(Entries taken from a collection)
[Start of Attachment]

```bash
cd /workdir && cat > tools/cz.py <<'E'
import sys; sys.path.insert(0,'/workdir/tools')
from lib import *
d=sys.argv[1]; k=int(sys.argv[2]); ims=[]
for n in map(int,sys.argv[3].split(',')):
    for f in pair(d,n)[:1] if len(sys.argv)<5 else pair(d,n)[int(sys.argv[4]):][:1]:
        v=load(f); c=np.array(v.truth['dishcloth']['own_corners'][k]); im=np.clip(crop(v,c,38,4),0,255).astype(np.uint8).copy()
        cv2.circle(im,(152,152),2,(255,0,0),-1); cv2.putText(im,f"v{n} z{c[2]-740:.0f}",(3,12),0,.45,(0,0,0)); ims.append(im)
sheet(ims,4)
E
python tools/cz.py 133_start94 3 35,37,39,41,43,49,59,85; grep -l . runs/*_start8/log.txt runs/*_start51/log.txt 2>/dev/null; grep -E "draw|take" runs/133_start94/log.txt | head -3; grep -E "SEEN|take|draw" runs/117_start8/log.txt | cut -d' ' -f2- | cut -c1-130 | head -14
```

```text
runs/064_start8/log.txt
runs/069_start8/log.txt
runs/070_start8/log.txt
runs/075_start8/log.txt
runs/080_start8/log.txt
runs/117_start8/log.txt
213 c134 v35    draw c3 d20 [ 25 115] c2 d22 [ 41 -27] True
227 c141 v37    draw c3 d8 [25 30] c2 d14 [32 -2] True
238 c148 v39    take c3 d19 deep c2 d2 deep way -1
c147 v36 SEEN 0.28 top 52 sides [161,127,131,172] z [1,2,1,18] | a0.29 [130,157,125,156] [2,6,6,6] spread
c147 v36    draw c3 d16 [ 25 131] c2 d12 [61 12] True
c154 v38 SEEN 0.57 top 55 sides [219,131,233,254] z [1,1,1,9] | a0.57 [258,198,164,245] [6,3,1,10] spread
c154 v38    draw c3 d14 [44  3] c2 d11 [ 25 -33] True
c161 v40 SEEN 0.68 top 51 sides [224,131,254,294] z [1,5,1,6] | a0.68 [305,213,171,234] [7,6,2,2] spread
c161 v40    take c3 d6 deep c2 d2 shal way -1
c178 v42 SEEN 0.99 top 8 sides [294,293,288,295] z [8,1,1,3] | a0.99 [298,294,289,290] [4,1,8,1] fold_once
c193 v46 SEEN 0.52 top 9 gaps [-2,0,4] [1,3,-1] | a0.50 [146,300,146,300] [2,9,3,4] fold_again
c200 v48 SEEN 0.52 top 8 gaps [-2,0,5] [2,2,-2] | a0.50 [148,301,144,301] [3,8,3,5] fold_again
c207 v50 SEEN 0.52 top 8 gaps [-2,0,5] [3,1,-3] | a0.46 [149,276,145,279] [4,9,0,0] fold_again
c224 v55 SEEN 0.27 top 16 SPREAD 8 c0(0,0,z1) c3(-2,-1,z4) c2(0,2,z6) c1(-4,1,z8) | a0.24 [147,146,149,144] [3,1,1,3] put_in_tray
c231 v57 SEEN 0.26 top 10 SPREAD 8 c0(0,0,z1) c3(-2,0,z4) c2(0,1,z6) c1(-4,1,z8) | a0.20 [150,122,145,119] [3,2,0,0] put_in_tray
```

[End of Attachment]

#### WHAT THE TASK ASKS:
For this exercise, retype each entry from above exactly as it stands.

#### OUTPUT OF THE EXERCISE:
```bash
cd /workdir && cat > tools/cz.py <<'E'
import sys; sys.path.insert(0,'/workdir/tools')
from lib import *
d=sys.argv[1]; k=int(sys.argv[2]); ims=[]
for n in map(int,sys.argv[3].split(',')):
    for f in pair(d,n)[:1] if len(sys.argv)<5 else pair(d,n)[int(sys.argv[4]):][:1]:
        v=load(f); c=np.array(v.truth['dishcloth']['own_corners'][k]); im=np.clip(crop(v,c,38,4),0,255).astype(np.uint8).copy()
        cv2.circle(im,(152,152),2,(255,0,0),-1); cv2.putText(im,f"v{n} z{c[2]-740:.0f}",(3,12),0,.45,(0,0,0)); ims.append(im)
sheet(ims,4)
E
python tools/cz.py 133_start94 3 35,37,39,41,43,49,59,85; grep -l . runs/*_start8/log.txt runs/*_start51/log.txt 2>/dev/null; grep -E "draw|take" runs/133_start94/log.txt | head -3; grep -E "SEEN|take|draw" runs/117_start8/log.txt | cut -d' ' -f2- | cut -c1-130 | head -14
```

```text
runs/064_start8/log.txt
runs/069_start8/log.txt
runs/070_start8/log.txt
runs/075_start8/log.txt
runs/080_start8/log.txt
runs/117_start8/log.txt
213 c134 v35    draw c3 d20 [ 25 115] c2 d22 [ 41 -27] True
227 c141 v37    draw c3 d8 [25 30] c2 d14 [32 -2] True
238 c148 v39    take c3 d19 deep c2 d2 deep way -1
c147 v36 SEEN 0.28 top 52 sides [161,127,131,172] z [1,2,1,18] | a0.29 [130,157,125,156] [2,6,6,6] spread
c147 v36    draw c3 d16 [ 25 131] c2 d12 [61 12] True
c154 v38 SEEN 0.57 top 55 sides [219,131,233,254] z [1,1,1,9] | a0.57 [258,198,164,245] [6,3,1,10] spread
c154 v38    draw c3 d14 [44  3] c2 d11 [ 25 -33] True
c161 v40 SEEN 0.68 top 51 sides [224,131,254,294] z [1,5,1,6] | a0.68 [305,213,171,234] [7,6,2,2] spread
c161 v40    take c3 d6 deep c2 d2 shal way -1
c178 v42 SEEN 0.99 top 8 sides [294,293,288,295] z [8,1,1,3] | a0.99 [298,294,289,290] [4,1,8,1] fold_once
c193 v46 SEEN 0.52 top 9 gaps [-2,0,4] [1,3,-1] | a0.50 [146,300,146,300] [2,9,3,4] fold_again
c200 v48 SEEN 0.52 top 8 gaps [-2,0,5] [2,2,-2] | a0.50 [148,301,144,301] [3,8,3,5] fold_again
c207 v50 SEEN 0.52 top 8 gaps [-2,0,5] [3,1,-3] | a0.46 [149,276,145,279] [4,9,0,0] fold_again
c224 v55 SEEN 0.27 top 16 SPREAD 8 c0(0,0,z1) c3(-2,-1,z4) c2(0,2,z6) c1(-4,1,z8) | a0.24 [147,146,149,144] [3,1,1,3] put_in_tray
c231 v57 SEEN 0.26 top 10 SPREAD 8 c0(0,0,z1) c3(-2,0,z4) c2(0,1,z6) c1(-4,1,z8) | a0.20 [150,122,145,119] [3,2,0,0] put_in_tray
```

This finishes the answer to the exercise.